Negli ultimi cinque anni il sistema di innovazione dell’industria italiana ha visto progressi significativi e la posizione dell’Italia nell’European Innovation Index è migliorato dal 20° al 12° posto tra il 2008 e il 2021, soprattutto grazie ai progressi nel triennio 2019-21.

Confrontando il periodo 2012-15 con il quadriennio 2016-19 in cui sono stati introdotti gli incentivi Transizione 4.0, l’acquisto da parte delle imprese italiane di nuovi macchinari controllati da sistemi computerizzati è aumentato di € 30 miliardi (+44%). Nel 2020-23 gli incentivi sono stati incrementati da € 13 a € 18 miliardi e l’acquisto di macchinari è aumentato di € 14 miliardi (+14%), il 65% rispetto al quadriennio pre-incentivi (2012-15). Inoltre, va sottolineato che i 2/3 delle richieste di nuovi macchinari è stata soddisfatta da produttori italiani innescando così un circolo virtuoso a livello nazionale, dove anche i produttori acquistano nuove macchine per soddisfare l’aumentata domanda.

Gli incentivi attuali dovrebbero rimanere

Il rapporto benefici-costi (acquisto di macchinari / incentivi stanziati) nei periodi 2016-19 e 2020-23 è passato da 7,5 a 6,1, quindi l’aumento degli incentivi stanziati porta benefici decrescenti.
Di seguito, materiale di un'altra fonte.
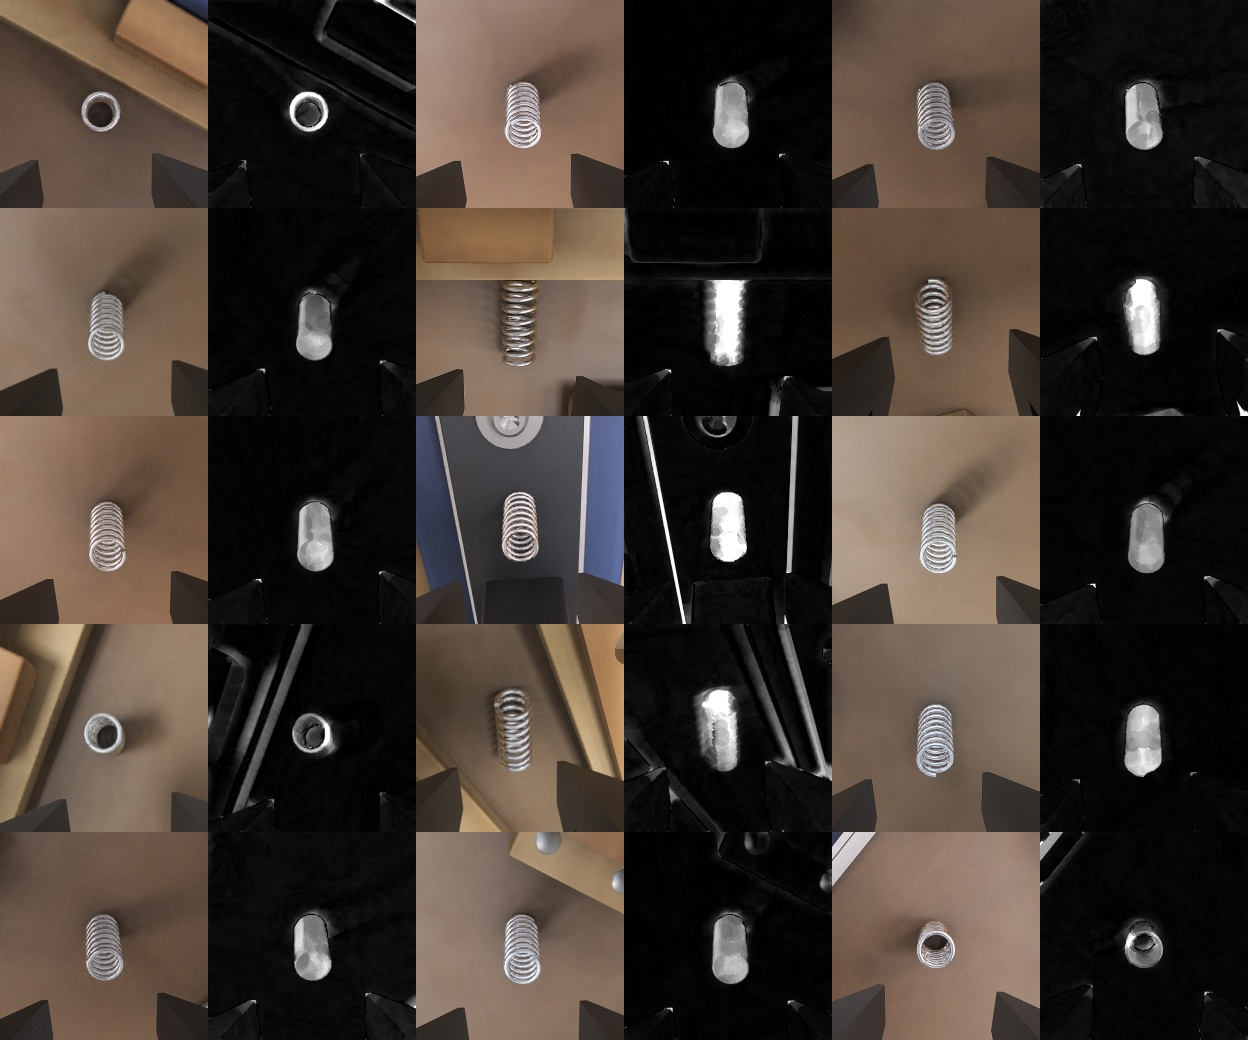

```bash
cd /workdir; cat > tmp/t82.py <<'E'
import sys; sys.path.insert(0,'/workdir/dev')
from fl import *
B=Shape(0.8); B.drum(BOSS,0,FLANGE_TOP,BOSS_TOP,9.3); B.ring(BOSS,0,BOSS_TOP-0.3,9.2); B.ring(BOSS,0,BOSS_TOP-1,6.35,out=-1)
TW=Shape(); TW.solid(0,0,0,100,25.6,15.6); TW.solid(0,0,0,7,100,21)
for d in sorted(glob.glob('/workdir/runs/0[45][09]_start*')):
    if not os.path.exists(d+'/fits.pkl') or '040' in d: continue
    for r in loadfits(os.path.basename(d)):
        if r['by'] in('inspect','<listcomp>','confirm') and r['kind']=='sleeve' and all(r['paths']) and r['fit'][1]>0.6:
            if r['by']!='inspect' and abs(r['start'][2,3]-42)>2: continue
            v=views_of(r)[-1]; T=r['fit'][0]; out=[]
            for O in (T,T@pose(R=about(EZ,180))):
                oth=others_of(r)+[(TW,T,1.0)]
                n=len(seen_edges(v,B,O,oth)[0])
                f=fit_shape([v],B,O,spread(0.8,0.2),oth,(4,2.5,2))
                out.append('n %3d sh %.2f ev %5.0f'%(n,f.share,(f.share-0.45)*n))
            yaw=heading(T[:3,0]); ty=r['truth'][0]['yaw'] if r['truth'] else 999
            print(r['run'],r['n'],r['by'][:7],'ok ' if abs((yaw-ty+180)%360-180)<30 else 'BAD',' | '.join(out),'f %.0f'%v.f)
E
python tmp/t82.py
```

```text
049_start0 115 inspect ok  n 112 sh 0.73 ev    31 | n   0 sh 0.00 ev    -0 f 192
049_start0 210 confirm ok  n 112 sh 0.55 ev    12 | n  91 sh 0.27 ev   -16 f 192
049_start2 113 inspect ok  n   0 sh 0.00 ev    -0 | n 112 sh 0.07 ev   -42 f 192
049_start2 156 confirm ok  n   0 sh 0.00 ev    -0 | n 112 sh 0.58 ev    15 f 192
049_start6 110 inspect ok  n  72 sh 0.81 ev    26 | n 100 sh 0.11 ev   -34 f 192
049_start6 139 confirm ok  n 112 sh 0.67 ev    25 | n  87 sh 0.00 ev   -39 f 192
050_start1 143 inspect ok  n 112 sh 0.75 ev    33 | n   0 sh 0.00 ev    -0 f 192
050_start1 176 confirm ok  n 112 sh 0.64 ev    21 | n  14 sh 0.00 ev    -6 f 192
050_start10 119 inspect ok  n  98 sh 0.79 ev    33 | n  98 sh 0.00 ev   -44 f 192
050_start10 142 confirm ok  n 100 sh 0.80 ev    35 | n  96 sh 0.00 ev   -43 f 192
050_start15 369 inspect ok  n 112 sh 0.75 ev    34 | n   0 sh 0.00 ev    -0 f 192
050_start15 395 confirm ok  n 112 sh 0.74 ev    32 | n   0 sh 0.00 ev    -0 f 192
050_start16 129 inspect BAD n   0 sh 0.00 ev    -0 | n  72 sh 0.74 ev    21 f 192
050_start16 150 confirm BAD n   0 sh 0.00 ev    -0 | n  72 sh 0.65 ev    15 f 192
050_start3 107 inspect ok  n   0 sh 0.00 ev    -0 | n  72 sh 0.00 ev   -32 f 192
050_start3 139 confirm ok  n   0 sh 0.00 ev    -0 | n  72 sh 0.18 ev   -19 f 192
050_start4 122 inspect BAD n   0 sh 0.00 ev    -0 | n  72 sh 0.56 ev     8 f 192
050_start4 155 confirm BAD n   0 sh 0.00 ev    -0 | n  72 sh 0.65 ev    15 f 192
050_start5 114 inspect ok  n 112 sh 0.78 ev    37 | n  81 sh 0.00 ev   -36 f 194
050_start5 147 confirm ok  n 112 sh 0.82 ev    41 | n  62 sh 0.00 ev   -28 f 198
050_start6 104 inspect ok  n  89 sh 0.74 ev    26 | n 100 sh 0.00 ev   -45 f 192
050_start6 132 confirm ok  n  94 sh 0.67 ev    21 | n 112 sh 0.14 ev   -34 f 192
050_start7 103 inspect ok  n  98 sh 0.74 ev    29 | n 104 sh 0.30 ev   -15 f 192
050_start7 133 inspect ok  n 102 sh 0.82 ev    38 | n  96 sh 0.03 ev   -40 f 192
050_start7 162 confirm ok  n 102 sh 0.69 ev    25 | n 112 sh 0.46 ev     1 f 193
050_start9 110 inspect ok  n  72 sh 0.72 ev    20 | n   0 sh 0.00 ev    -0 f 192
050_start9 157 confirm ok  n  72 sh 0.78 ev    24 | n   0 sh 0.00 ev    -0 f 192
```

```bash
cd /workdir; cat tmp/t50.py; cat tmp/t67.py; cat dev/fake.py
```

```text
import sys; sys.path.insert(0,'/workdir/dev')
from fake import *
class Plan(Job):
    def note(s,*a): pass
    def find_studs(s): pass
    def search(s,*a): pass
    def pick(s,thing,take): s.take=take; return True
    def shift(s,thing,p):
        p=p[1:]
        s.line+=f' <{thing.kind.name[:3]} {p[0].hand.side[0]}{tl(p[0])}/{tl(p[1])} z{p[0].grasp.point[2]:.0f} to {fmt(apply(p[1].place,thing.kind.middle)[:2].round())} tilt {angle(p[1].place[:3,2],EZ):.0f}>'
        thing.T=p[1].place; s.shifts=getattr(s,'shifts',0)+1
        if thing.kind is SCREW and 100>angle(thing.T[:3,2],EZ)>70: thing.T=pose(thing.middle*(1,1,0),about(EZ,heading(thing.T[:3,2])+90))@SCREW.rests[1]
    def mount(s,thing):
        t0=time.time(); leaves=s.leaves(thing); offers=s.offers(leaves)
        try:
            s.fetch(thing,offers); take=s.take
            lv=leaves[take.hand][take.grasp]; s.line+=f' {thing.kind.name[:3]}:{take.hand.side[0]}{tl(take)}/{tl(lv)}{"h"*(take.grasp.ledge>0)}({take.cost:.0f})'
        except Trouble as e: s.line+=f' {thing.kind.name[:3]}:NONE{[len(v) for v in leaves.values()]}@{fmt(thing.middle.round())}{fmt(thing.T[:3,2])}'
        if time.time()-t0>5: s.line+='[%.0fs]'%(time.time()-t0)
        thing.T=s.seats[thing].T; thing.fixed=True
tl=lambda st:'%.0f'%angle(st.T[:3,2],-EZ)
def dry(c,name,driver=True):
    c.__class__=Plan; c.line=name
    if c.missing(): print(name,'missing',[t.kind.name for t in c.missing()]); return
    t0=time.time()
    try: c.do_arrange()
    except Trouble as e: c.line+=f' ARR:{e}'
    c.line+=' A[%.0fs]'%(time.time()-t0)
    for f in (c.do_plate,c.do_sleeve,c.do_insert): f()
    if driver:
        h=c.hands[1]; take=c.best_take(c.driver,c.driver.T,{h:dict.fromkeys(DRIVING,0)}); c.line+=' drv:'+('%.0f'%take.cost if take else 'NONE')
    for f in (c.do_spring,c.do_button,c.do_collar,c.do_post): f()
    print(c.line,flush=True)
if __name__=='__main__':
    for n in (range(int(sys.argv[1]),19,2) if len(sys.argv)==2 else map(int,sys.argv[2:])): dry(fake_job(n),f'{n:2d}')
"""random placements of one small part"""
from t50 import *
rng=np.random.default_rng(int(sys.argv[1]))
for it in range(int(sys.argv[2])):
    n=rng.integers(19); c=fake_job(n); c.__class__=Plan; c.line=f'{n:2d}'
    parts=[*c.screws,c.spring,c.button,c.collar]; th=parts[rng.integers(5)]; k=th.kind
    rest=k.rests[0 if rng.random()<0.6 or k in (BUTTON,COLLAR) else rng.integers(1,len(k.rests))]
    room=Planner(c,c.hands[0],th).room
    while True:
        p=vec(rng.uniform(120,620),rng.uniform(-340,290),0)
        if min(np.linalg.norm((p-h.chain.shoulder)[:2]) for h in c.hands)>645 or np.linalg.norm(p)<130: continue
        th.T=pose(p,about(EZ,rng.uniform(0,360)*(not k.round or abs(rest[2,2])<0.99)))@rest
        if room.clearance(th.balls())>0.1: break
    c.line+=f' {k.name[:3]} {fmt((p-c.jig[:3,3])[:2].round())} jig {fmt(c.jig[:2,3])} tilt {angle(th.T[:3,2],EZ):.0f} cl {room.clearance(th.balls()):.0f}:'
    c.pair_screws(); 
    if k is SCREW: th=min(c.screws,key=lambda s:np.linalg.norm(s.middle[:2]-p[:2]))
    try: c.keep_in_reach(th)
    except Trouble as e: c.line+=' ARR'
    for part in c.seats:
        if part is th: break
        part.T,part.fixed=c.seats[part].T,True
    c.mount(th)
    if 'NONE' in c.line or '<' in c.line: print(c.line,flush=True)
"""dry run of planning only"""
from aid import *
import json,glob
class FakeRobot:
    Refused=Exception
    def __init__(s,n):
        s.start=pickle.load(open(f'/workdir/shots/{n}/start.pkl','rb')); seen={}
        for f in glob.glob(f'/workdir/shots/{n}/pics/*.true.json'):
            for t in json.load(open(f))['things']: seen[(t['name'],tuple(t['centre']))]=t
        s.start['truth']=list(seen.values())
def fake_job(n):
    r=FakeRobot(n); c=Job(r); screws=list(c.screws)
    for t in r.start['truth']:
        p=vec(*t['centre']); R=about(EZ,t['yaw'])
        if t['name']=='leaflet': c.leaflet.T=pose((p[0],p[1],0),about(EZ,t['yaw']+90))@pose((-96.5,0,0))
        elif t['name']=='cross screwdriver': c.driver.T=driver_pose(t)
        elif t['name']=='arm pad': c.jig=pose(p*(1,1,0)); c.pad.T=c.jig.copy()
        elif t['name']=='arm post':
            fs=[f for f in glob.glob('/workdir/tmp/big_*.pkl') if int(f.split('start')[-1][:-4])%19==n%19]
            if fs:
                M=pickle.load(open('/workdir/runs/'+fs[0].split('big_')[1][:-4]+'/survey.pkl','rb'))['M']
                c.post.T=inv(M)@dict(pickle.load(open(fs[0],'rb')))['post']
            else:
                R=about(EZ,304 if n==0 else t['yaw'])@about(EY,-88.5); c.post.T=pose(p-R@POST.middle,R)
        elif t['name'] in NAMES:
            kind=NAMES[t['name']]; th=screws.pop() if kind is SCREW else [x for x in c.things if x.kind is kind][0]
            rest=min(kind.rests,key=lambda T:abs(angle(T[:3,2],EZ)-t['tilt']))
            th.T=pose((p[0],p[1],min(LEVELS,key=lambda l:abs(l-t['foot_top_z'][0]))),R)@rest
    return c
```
Questo ci porta a suggerire di non aumentare gli incentivi alla Transizione 4.0 ma di mantenerli al livello attuale per un periodo temporale prolungato al fine di agevolare una maggior diffusione della trasformazione digitale dei processi produttivi e di consentire la creazione di un ecosistema industriale solido ed attraente agli investimenti stranieri ed in grado di autosostenersi senza la necessità di ulteriori incentivi statali.